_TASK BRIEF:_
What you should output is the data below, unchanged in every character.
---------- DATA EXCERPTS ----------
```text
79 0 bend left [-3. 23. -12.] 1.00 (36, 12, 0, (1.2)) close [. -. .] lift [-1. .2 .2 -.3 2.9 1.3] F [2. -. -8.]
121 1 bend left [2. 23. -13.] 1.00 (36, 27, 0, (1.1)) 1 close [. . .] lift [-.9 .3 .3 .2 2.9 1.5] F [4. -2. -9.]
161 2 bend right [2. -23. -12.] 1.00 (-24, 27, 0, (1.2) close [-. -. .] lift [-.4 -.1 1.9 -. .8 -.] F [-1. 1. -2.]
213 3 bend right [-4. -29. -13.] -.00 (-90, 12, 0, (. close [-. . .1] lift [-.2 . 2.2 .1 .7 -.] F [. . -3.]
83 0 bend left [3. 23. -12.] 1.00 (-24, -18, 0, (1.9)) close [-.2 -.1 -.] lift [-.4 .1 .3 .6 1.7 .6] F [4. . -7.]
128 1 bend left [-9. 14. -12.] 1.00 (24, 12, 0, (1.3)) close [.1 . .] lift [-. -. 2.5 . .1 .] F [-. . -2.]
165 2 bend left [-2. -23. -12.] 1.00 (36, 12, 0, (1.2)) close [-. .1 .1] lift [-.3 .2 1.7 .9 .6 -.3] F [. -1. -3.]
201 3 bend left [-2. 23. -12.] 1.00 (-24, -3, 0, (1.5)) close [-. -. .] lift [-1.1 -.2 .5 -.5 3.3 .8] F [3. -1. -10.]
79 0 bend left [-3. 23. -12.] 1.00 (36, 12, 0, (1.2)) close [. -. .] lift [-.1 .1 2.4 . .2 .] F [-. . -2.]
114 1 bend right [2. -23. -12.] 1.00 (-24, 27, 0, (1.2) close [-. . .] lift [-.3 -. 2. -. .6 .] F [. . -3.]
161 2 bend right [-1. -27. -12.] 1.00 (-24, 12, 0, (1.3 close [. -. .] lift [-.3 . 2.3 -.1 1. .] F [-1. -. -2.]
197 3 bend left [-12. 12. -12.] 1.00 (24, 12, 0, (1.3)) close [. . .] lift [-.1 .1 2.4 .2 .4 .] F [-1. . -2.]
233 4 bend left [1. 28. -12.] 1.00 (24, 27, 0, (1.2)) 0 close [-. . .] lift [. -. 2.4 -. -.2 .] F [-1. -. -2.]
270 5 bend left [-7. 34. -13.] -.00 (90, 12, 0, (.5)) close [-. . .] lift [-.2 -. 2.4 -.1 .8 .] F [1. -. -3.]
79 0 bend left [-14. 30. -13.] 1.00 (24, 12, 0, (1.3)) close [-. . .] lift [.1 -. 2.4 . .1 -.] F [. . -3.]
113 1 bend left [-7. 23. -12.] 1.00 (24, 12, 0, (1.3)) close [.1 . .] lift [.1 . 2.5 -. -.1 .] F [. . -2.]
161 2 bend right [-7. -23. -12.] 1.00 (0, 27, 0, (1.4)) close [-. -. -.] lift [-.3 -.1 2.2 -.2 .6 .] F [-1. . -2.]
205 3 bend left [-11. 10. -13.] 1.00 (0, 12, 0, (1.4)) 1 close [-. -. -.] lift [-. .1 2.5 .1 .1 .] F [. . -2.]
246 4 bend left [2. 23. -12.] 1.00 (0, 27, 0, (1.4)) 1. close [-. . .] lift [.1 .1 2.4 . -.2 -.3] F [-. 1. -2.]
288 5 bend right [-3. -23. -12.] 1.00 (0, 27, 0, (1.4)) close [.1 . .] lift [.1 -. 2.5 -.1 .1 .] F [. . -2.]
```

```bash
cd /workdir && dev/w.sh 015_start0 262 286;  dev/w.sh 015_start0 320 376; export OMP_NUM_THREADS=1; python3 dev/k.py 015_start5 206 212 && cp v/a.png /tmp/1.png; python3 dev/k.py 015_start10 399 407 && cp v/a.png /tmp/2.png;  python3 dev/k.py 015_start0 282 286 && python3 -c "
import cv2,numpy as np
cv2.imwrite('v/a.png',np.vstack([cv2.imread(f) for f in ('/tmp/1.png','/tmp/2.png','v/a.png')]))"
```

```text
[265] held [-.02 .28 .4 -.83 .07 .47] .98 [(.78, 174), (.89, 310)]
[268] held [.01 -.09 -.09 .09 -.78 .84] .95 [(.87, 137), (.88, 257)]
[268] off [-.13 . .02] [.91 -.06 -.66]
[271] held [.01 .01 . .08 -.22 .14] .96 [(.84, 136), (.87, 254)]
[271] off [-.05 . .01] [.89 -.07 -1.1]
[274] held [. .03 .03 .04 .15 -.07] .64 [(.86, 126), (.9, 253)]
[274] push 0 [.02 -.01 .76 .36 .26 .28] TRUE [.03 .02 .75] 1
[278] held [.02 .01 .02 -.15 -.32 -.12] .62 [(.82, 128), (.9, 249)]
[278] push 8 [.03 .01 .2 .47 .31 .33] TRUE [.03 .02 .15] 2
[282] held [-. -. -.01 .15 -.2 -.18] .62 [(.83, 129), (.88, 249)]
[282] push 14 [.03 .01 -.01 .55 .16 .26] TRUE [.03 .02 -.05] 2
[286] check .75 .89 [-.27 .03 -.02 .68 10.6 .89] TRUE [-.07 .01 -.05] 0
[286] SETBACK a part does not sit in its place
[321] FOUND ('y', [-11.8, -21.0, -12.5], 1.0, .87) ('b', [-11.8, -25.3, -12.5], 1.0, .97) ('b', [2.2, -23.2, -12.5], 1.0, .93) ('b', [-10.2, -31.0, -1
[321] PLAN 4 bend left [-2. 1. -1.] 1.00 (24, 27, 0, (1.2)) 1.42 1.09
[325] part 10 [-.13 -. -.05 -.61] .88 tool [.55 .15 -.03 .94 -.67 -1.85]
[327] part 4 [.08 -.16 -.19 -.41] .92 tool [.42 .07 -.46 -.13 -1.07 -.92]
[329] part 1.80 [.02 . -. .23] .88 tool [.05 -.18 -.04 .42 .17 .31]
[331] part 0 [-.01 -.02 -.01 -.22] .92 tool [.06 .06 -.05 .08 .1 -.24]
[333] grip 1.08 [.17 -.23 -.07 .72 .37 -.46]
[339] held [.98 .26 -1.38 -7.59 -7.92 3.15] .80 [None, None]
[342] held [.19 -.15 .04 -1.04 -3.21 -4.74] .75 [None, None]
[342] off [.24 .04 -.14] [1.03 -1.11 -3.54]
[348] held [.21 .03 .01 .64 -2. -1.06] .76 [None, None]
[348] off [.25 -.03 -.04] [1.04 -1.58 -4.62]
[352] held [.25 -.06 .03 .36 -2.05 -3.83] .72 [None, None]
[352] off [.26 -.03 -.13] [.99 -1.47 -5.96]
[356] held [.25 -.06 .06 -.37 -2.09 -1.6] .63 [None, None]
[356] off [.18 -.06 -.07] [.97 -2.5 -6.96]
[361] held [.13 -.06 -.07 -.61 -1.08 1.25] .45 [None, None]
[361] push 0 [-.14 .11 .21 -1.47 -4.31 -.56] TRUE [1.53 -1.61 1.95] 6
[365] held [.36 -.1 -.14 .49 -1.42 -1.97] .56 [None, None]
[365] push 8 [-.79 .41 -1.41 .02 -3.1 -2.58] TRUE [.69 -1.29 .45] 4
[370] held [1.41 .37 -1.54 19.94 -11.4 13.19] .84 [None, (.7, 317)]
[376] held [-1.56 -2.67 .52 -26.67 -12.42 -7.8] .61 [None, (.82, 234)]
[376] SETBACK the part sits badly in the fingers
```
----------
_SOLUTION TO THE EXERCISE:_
```text
79 0 bend left [-3. 23. -12.] 1.00 (36, 12, 0, (1.2)) close [. -. .] lift [-1. .2 .2 -.3 2.9 1.3] F [2. -. -8.]
121 1 bend left [2. 23. -13.] 1.00 (36, 27, 0, (1.1)) 1 close [. . .] lift [-.9 .3 .3 .2 2.9 1.5] F [4. -2. -9.]
161 2 bend right [2. -23. -12.] 1.00 (-24, 27, 0, (1.2) close [-. -. .] lift [-.4 -.1 1.9 -. .8 -.] F [-1. 1. -2.]
213 3 bend right [-4. -29. -13.] -.00 (-90, 12, 0, (. close [-. . .1] lift [-.2 . 2.2 .1 .7 -.] F [. . -3.]
83 0 bend left [3. 23. -12.] 1.00 (-24, -18, 0, (1.9)) close [-.2 -.1 -.] lift [-.4 .1 .3 .6 1.7 .6] F [4. . -7.]
128 1 bend left [-9. 14. -12.] 1.00 (24, 12, 0, (1.3)) close [.1 . .] lift [-. -. 2.5 . .1 .] F [-. . -2.]
165 2 bend left [-2. -23. -12.] 1.00 (36, 12, 0, (1.2)) close [-. .1 .1] lift [-.3 .2 1.7 .9 .6 -.3] F [. -1. -3.]
201 3 bend left [-2. 23. -12.] 1.00 (-24, -3, 0, (1.5)) close [-. -. .] lift [-1.1 -.2 .5 -.5 3.3 .8] F [3. -1. -10.]
79 0 bend left [-3. 23. -12.] 1.00 (36, 12, 0, (1.2)) close [. -. .] lift [-.1 .1 2.4 . .2 .] F [-. . -2.]
114 1 bend right [2. -23. -12.] 1.00 (-24, 27, 0, (1.2) close [-. . .] lift [-.3 -. 2. -. .6 .] F [. . -3.]
161 2 bend right [-1. -27. -12.] 1.00 (-24, 12, 0, (1.3 close [. -. .] lift [-.3 . 2.3 -.1 1. .] F [-1. -. -2.]
197 3 bend left [-12. 12. -12.] 1.00 (24, 12, 0, (1.3)) close [. . .] lift [-.1 .1 2.4 .2 .4 .] F [-1. . -2.]
233 4 bend left [1. 28. -12.] 1.00 (24, 27, 0, (1.2)) 0 close [-. . .] lift [. -. 2.4 -. -.2 .] F [-1. -. -2.]
270 5 bend left [-7. 34. -13.] -.00 (90, 12, 0, (.5)) close [-. . .] lift [-.2 -. 2.4 -.1 .8 .] F [1. -. -3.]
79 0 bend left [-14. 30. -13.] 1.00 (24, 12, 0, (1.3)) close [-. . .] lift [.1 -. 2.4 . .1 -.] F [. . -3.]
113 1 bend left [-7. 23. -12.] 1.00 (24, 12, 0, (1.3)) close [.1 . .] lift [.1 . 2.5 -. -.1 .] F [. . -2.]
161 2 bend right [-7. -23. -12.] 1.00 (0, 27, 0, (1.4)) close [-. -. -.] lift [-.3 -.1 2.2 -.2 .6 .] F [-1. . -2.]
205 3 bend left [-11. 10. -13.] 1.00 (0, 12, 0, (1.4)) 1 close [-. -. -.] lift [-. .1 2.5 .1 .1 .] F [. . -2.]
246 4 bend left [2. 23. -12.] 1.00 (0, 27, 0, (1.4)) 1. close [-. . .] lift [.1 .1 2.4 . -.2 -.3] F [-. 1. -2.]
288 5 bend right [-3. -23. -12.] 1.00 (0, 27, 0, (1.4)) close [.1 . .] lift [.1 -. 2.5 -.1 .1 .] F [. . -2.]
```

```bash
cd /workdir && dev/w.sh 015_start0 262 286;  dev/w.sh 015_start0 320 376; export OMP_NUM_THREADS=1; python3 dev/k.py 015_start5 206 212 && cp v/a.png /tmp/1.png; python3 dev/k.py 015_start10 399 407 && cp v/a.png /tmp/2.png;  python3 dev/k.py 015_start0 282 286 && python3 -c "
import cv2,numpy as np
cv2.imwrite('v/a.png',np.vstack([cv2.imread(f) for f in ('/tmp/1.png','/tmp/2.png','v/a.png')]))"
```

```text
[265] held [-.02 .28 .4 -.83 .07 .47] .98 [(.78, 174), (.89, 310)]
[268] held [.01 -.09 -.09 .09 -.78 .84] .95 [(.87, 137), (.88, 257)]
[268] off [-.13 . .02] [.91 -.06 -.66]
[271] held [.01 .01 . .08 -.22 .14] .96 [(.84, 136), (.87, 254)]
[271] off [-.05 . .01] [.89 -.07 -1.1]
[274] held [. .03 .03 .04 .15 -.07] .64 [(.86, 126), (.9, 253)]
[274] push 0 [.02 -.01 .76 .36 .26 .28] TRUE [.03 .02 .75] 1
[278] held [.02 .01 .02 -.15 -.32 -.12] .62 [(.82, 128), (.9, 249)]
[278] push 8 [.03 .01 .2 .47 .31 .33] TRUE [.03 .02 .15] 2
[282] held [-. -. -.01 .15 -.2 -.18] .62 [(.83, 129), (.88, 249)]
[282] push 14 [.03 .01 -.01 .55 .16 .26] TRUE [.03 .02 -.05] 2
[286] check .75 .89 [-.27 .03 -.02 .68 10.6 .89] TRUE [-.07 .01 -.05] 0
[286] SETBACK a part does not sit in its place
[321] FOUND ('y', [-11.8, -21.0, -12.5], 1.0, .87) ('b', [-11.8, -25.3, -12.5], 1.0, .97) ('b', [2.2, -23.2, -12.5], 1.0, .93) ('b', [-10.2, -31.0, -1
[321] PLAN 4 bend left [-2. 1. -1.] 1.00 (24, 27, 0, (1.2)) 1.42 1.09
[325] part 10 [-.13 -. -.05 -.61] .88 tool [.55 .15 -.03 .94 -.67 -1.85]
[327] part 4 [.08 -.16 -.19 -.41] .92 tool [.42 .07 -.46 -.13 -1.07 -.92]
[329] part 1.80 [.02 . -. .23] .88 tool [.05 -.18 -.04 .42 .17 .31]
[331] part 0 [-.01 -.02 -.01 -.22] .92 tool [.06 .06 -.05 .08 .1 -.24]
[333] grip 1.08 [.17 -.23 -.07 .72 .37 -.46]
[339] held [.98 .26 -1.38 -7.59 -7.92 3.15] .80 [None, None]
[342] held [.19 -.15 .04 -1.04 -3.21 -4.74] .75 [None, None]
[342] off [.24 .04 -.14] [1.03 -1.11 -3.54]
[348] held [.21 .03 .01 .64 -2. -1.06] .76 [None, None]
[348] off [.25 -.03 -.04] [1.04 -1.58 -4.62]
[352] held [.25 -.06 .03 .36 -2.05 -3.83] .72 [None, None]
[352] off [.26 -.03 -.13] [.99 -1.47 -5.96]
[356] held [.25 -.06 .06 -.37 -2.09 -1.6] .63 [None, None]
[356] off [.18 -.06 -.07] [.97 -2.5 -6.96]
[361] held [.13 -.06 -.07 -.61 -1.08 1.25] .45 [None, None]
[361] push 0 [-.14 .11 .21 -1.47 -4.31 -.56] TRUE [1.53 -1.61 1.95] 6
[365] held [.36 -.1 -.14 .49 -1.42 -1.97] .56 [None, None]
[365] push 8 [-.79 .41 -1.41 .02 -3.1 -2.58] TRUE [.69 -1.29 .45] 4
[370] held [1.41 .37 -1.54 19.94 -11.4 13.19] .84 [None, (.7, 317)]
[376] held [-1.56 -2.67 .52 -26.67 -12.42 -7.8] .61 [None, (.82, 234)]
[376] SETBACK the part sits badly in the fingers
```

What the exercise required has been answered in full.